War driving is fun. It is the process of driving around the neighborhood in a car, FBI van, or bicycle, looking for unsecured wifi networks, and then checking out what might be on those networks. There are plenty of legitimate reasons to do this, for instance:
  • Checking a company's various office locations to make sure that the wifi networks are secured
  • Making sure that someone hasn't set up a rogue wifi router where don't expect one to be
  • Demonstrating to friends and family why it is important to secure a wifi router with with passwords

But more often than not, there are slightly less legitimate reasons, including:
  • Finding places to park where you can get free wifi to send emails or visit websites without being tracked
  • Find wifi networks that are fun to hack around, and see what types of services are available
  • Snoop traffic to watch people type in AOL instant messenger conversations to each other when they should definitely be working
Note: On the record, I have nneeeeeever done any of these things.

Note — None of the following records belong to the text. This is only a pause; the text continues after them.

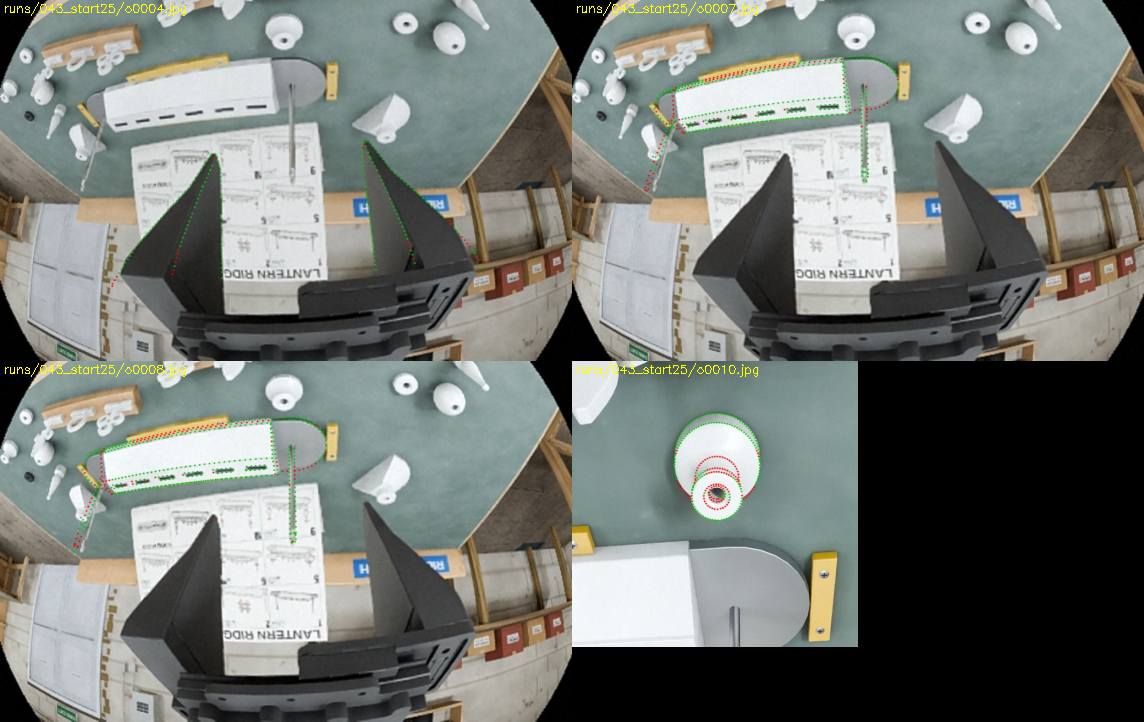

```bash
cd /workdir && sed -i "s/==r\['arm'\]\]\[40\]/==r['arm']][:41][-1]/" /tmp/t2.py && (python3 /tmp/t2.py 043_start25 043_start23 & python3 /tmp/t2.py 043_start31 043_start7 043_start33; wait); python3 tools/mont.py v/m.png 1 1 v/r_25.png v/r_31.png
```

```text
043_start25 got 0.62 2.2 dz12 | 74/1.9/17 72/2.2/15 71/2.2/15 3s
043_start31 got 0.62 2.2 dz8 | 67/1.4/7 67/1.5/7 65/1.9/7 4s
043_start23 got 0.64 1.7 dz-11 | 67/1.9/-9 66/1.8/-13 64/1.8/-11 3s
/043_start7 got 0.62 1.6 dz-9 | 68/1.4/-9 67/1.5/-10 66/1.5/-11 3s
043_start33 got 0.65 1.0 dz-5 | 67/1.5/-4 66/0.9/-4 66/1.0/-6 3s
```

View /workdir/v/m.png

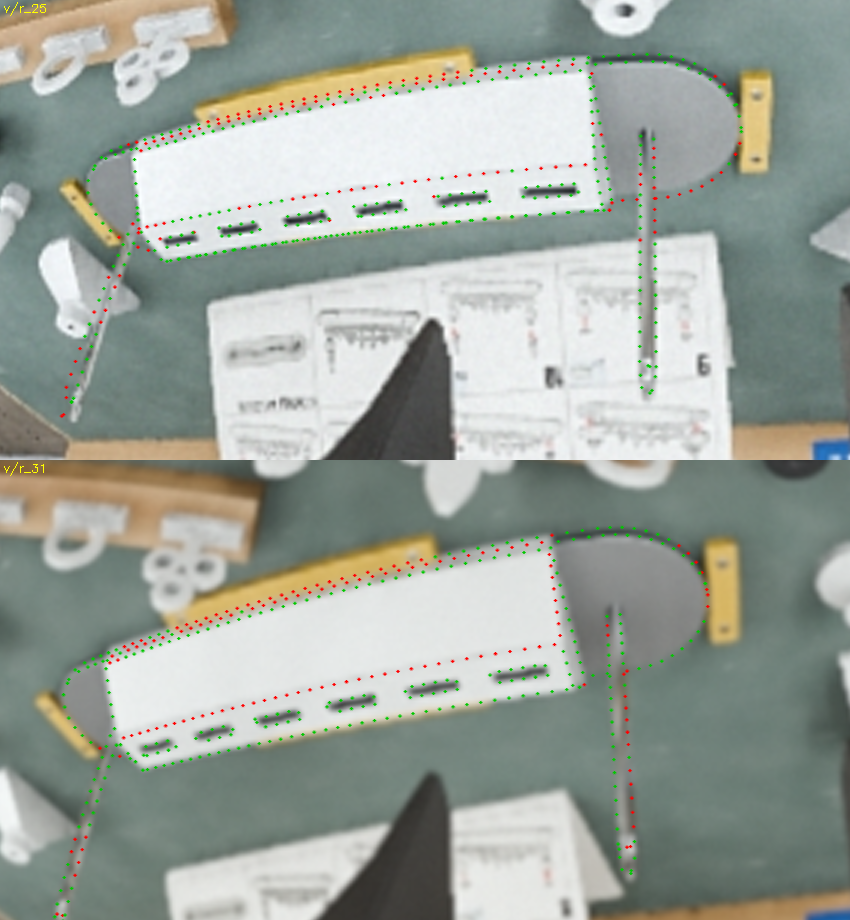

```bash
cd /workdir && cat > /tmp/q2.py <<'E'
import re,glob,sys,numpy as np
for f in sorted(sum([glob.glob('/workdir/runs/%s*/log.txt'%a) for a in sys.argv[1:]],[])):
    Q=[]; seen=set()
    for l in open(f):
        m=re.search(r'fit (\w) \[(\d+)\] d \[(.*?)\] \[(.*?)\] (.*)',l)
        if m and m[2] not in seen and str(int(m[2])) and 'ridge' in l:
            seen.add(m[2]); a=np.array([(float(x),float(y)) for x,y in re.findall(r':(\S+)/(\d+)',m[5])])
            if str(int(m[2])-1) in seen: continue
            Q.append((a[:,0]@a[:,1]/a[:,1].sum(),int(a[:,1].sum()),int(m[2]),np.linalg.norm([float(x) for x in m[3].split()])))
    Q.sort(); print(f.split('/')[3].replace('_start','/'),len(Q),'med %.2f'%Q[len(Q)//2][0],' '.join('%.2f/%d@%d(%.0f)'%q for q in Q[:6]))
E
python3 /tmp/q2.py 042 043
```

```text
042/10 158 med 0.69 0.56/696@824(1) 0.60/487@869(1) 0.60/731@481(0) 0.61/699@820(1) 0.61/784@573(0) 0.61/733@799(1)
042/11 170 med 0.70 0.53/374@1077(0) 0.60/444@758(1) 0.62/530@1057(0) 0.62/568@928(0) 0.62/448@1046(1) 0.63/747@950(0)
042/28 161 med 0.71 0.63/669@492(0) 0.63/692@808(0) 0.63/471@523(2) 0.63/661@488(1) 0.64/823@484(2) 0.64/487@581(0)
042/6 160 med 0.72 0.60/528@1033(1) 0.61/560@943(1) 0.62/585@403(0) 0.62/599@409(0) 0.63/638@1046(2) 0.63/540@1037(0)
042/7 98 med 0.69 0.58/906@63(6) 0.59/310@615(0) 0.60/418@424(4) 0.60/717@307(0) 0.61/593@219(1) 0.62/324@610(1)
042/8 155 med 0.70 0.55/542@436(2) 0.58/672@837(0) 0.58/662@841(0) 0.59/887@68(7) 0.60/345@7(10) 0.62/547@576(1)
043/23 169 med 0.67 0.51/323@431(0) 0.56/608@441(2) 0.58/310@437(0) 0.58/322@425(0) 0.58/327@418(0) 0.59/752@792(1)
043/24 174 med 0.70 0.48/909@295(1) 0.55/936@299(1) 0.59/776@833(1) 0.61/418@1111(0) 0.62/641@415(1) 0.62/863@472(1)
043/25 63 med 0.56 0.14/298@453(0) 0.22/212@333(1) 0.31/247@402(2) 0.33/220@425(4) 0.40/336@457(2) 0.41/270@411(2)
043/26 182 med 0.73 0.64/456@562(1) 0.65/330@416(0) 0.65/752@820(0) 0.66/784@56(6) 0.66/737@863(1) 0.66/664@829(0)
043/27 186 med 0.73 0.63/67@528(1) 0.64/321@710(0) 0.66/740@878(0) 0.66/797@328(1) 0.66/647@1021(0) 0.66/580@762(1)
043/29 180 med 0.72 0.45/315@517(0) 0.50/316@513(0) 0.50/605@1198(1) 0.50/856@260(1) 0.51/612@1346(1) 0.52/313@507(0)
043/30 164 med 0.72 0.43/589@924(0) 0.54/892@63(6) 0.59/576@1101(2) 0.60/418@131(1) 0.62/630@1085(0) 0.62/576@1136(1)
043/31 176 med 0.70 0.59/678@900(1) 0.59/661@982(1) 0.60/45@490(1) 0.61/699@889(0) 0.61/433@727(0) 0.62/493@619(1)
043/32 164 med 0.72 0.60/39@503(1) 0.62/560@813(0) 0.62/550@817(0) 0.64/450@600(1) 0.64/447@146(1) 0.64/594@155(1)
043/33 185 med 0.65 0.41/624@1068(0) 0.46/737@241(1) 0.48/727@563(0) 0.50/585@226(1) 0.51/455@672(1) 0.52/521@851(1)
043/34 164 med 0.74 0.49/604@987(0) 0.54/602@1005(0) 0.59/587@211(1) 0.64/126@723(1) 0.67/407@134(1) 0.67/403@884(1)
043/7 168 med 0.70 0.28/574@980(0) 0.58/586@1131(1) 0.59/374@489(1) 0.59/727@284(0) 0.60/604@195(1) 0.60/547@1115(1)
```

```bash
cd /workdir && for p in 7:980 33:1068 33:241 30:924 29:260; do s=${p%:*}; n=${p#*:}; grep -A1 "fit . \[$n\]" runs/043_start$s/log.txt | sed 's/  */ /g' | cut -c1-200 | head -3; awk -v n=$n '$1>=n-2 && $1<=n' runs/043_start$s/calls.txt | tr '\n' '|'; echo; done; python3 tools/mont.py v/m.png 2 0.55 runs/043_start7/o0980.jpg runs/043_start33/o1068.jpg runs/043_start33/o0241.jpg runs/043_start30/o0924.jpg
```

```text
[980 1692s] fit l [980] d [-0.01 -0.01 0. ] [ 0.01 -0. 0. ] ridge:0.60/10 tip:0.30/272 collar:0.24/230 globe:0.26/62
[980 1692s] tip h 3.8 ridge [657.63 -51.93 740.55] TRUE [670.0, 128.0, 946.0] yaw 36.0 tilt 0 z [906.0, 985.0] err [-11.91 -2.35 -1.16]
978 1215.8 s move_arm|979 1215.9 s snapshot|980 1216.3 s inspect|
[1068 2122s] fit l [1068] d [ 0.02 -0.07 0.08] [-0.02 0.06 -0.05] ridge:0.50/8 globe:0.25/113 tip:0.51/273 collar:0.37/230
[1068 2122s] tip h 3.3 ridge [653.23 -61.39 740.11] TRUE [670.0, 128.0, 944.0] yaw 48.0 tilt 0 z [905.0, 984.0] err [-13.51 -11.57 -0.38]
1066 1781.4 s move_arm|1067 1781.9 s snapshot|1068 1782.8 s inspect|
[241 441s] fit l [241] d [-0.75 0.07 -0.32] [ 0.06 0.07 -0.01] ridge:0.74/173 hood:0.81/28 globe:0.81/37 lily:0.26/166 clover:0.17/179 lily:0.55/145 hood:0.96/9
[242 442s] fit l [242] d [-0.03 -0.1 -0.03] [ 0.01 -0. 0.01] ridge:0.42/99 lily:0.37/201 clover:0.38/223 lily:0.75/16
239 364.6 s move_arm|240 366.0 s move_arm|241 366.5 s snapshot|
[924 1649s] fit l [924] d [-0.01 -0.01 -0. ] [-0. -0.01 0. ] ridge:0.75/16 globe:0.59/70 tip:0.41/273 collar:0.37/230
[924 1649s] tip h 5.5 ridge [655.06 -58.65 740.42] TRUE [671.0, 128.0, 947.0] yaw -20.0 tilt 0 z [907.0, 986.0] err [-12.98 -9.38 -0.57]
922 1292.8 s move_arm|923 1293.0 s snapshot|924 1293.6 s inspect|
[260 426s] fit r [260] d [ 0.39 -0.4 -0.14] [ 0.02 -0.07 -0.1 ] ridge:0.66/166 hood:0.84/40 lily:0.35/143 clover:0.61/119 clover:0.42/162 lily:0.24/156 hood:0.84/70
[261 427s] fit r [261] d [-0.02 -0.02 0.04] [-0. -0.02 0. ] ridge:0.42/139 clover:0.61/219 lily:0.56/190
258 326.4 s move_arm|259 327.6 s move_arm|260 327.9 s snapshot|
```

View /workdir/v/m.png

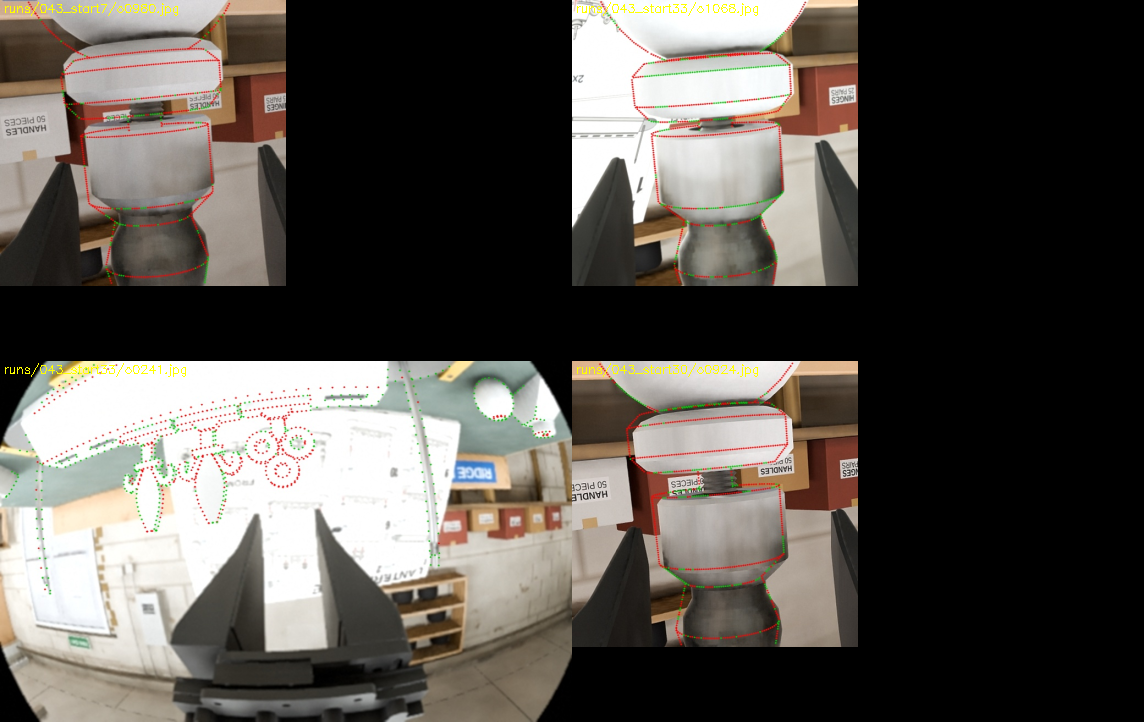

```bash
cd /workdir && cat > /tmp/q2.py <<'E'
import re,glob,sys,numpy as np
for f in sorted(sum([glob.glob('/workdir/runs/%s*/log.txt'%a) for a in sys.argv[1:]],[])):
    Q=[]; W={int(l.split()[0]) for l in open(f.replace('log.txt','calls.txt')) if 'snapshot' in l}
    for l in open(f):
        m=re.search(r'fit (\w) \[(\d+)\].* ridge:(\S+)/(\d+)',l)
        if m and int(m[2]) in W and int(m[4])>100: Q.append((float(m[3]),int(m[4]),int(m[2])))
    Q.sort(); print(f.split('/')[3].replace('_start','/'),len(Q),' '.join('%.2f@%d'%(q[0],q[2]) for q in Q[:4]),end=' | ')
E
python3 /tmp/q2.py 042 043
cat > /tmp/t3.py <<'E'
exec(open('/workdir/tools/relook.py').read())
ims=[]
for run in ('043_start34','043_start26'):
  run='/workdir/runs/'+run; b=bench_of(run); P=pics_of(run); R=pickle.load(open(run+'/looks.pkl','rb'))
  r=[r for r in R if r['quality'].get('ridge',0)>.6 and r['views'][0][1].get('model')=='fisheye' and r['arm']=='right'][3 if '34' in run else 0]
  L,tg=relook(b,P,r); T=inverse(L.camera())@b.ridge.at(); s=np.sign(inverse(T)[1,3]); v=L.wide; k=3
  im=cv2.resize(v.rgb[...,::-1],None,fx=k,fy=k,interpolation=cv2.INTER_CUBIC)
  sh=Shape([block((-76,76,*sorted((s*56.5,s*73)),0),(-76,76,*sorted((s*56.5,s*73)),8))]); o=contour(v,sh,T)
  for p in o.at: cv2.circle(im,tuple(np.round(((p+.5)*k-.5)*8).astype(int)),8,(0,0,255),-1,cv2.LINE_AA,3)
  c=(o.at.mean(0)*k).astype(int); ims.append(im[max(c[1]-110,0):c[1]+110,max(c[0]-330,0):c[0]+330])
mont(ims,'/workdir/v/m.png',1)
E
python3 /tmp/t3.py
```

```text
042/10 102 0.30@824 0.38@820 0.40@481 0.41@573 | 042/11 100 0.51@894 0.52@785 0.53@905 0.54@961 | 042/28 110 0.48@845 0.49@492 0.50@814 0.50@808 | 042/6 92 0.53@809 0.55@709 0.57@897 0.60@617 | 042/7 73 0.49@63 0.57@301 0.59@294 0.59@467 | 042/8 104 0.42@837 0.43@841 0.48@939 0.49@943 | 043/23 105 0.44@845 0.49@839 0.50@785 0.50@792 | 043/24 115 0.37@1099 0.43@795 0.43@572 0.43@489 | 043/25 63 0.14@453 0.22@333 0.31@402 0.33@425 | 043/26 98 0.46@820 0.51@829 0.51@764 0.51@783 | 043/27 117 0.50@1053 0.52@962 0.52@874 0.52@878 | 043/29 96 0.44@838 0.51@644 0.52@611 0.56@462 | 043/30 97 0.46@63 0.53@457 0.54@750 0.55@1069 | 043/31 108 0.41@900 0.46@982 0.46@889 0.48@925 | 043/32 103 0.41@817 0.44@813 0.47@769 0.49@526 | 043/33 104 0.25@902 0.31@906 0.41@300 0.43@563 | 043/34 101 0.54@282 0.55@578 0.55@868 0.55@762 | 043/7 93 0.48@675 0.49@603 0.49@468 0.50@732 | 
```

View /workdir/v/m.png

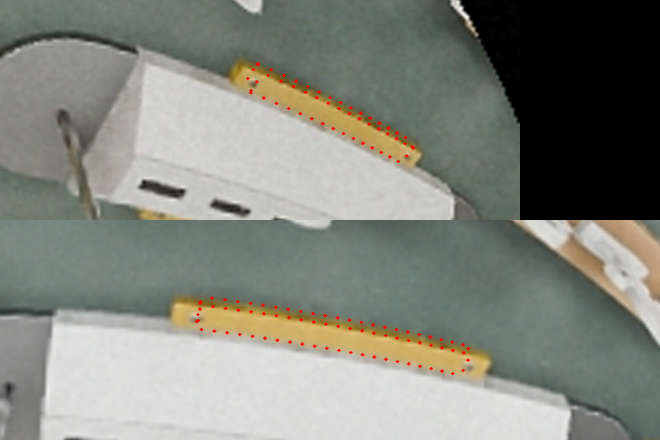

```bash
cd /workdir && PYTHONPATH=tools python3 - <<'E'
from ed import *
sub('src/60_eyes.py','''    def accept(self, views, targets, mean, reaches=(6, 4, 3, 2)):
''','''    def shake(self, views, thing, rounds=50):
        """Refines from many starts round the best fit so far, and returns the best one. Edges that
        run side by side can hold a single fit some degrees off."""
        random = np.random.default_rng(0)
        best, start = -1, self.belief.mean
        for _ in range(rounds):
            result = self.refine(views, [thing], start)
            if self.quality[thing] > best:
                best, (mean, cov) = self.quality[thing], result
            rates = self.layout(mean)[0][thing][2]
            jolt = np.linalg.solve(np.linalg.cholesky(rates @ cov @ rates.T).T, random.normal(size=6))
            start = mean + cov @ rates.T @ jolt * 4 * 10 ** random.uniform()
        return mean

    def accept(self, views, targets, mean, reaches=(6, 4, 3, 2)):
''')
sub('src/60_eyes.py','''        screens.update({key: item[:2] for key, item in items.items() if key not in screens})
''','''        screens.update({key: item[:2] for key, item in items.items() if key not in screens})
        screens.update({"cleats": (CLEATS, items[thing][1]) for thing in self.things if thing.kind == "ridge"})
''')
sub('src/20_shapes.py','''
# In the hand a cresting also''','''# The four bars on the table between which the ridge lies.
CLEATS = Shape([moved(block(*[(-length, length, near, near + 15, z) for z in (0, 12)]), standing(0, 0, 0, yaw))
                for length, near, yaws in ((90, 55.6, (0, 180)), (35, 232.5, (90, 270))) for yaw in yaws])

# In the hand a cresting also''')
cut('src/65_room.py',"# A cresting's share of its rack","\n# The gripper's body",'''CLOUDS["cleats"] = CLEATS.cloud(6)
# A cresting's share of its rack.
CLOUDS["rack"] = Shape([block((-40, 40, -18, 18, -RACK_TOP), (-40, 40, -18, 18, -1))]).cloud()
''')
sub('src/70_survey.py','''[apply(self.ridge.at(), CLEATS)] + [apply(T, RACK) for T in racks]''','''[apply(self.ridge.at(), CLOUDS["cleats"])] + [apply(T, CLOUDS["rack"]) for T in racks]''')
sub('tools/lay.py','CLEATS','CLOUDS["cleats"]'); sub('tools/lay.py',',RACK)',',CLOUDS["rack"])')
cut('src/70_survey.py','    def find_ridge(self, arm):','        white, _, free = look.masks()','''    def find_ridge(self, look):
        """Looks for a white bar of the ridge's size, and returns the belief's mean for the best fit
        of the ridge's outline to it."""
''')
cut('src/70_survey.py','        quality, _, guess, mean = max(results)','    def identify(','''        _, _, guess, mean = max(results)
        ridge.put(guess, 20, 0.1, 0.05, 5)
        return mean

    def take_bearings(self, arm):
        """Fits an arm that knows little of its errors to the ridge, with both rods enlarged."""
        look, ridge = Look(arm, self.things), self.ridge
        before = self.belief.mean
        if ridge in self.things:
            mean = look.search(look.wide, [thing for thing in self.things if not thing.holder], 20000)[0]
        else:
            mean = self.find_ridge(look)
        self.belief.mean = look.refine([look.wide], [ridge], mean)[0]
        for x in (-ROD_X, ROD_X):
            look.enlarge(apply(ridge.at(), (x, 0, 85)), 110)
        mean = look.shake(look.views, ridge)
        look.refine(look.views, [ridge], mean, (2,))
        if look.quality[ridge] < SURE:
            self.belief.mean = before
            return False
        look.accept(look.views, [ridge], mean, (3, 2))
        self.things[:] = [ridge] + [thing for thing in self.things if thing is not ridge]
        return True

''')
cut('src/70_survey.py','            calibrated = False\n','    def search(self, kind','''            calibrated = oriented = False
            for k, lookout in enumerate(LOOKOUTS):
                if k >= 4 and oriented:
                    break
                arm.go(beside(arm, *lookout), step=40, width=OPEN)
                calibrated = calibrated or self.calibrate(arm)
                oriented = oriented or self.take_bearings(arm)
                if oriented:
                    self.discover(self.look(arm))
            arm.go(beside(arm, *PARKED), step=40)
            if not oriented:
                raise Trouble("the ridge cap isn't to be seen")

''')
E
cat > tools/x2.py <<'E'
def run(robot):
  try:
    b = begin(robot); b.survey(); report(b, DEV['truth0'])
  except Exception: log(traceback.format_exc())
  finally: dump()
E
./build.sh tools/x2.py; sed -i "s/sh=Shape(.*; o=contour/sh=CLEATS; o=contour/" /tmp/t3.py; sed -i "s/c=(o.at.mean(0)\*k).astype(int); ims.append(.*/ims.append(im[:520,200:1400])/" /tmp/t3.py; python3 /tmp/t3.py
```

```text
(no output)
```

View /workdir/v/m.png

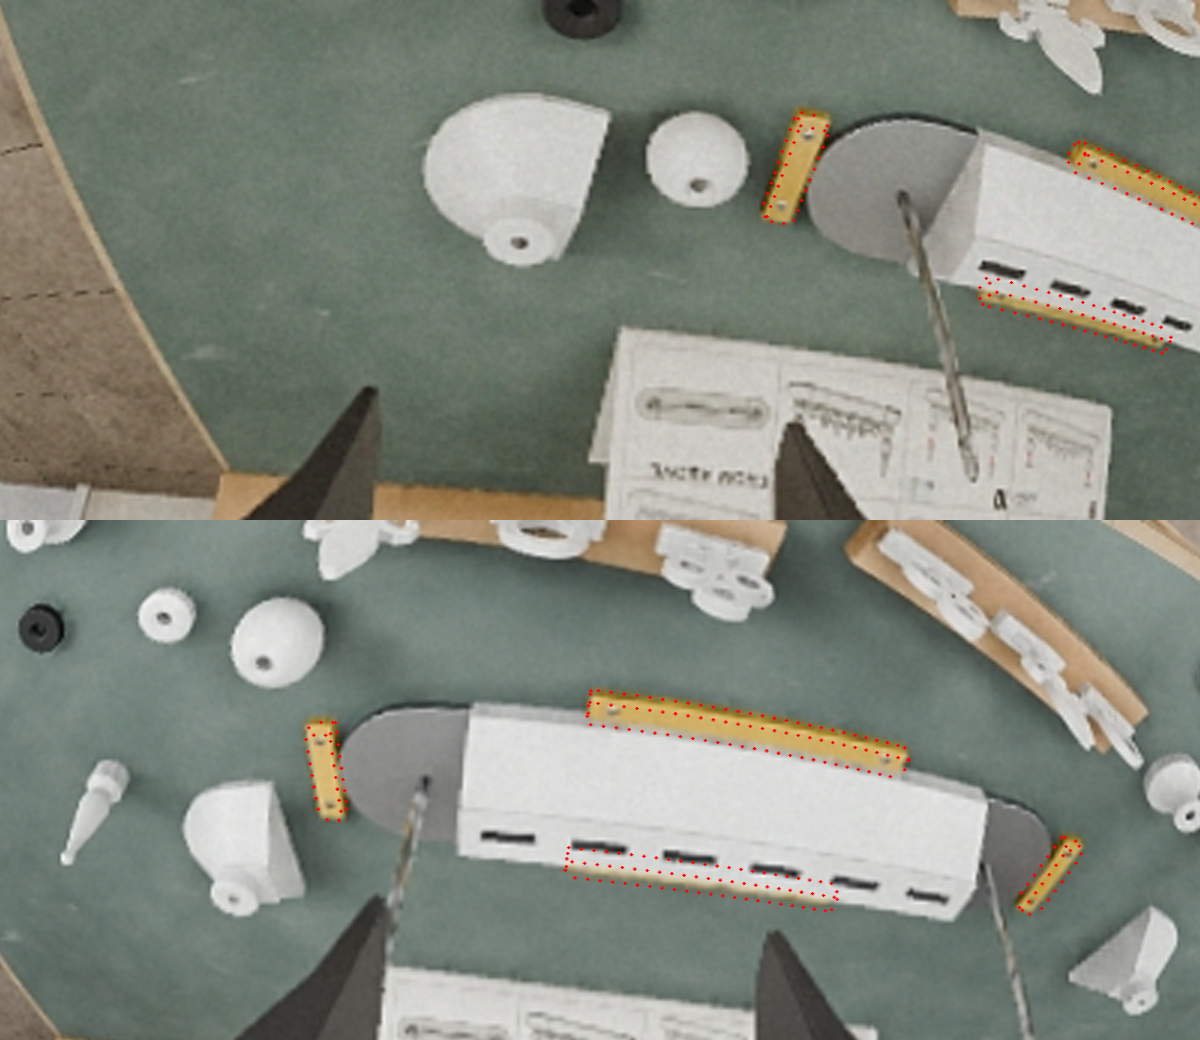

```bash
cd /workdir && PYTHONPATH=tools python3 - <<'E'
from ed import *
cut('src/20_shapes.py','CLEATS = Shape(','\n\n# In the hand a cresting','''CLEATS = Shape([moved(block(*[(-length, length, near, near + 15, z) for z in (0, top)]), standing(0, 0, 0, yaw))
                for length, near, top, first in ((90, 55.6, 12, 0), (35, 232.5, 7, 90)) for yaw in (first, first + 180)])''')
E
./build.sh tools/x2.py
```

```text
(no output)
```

Neeeeeeeever. Not me, nope. Nada.








So without further ado, here's how to make a BeagleBoard-Based Wardriving Gadget... the parts that I used for mine were:
Many of these parts are available in one kit. The BeagleJuice forked splitter basically just took the power cable from the USB hub, and spliced it nicely into the BeagleJuice power cable. This is what it looks like, compared to the basic BeagleJuice power cable:


Beautiful hand writing! Why thank you. No problem! My pleasure! It's way too late... I need sleep...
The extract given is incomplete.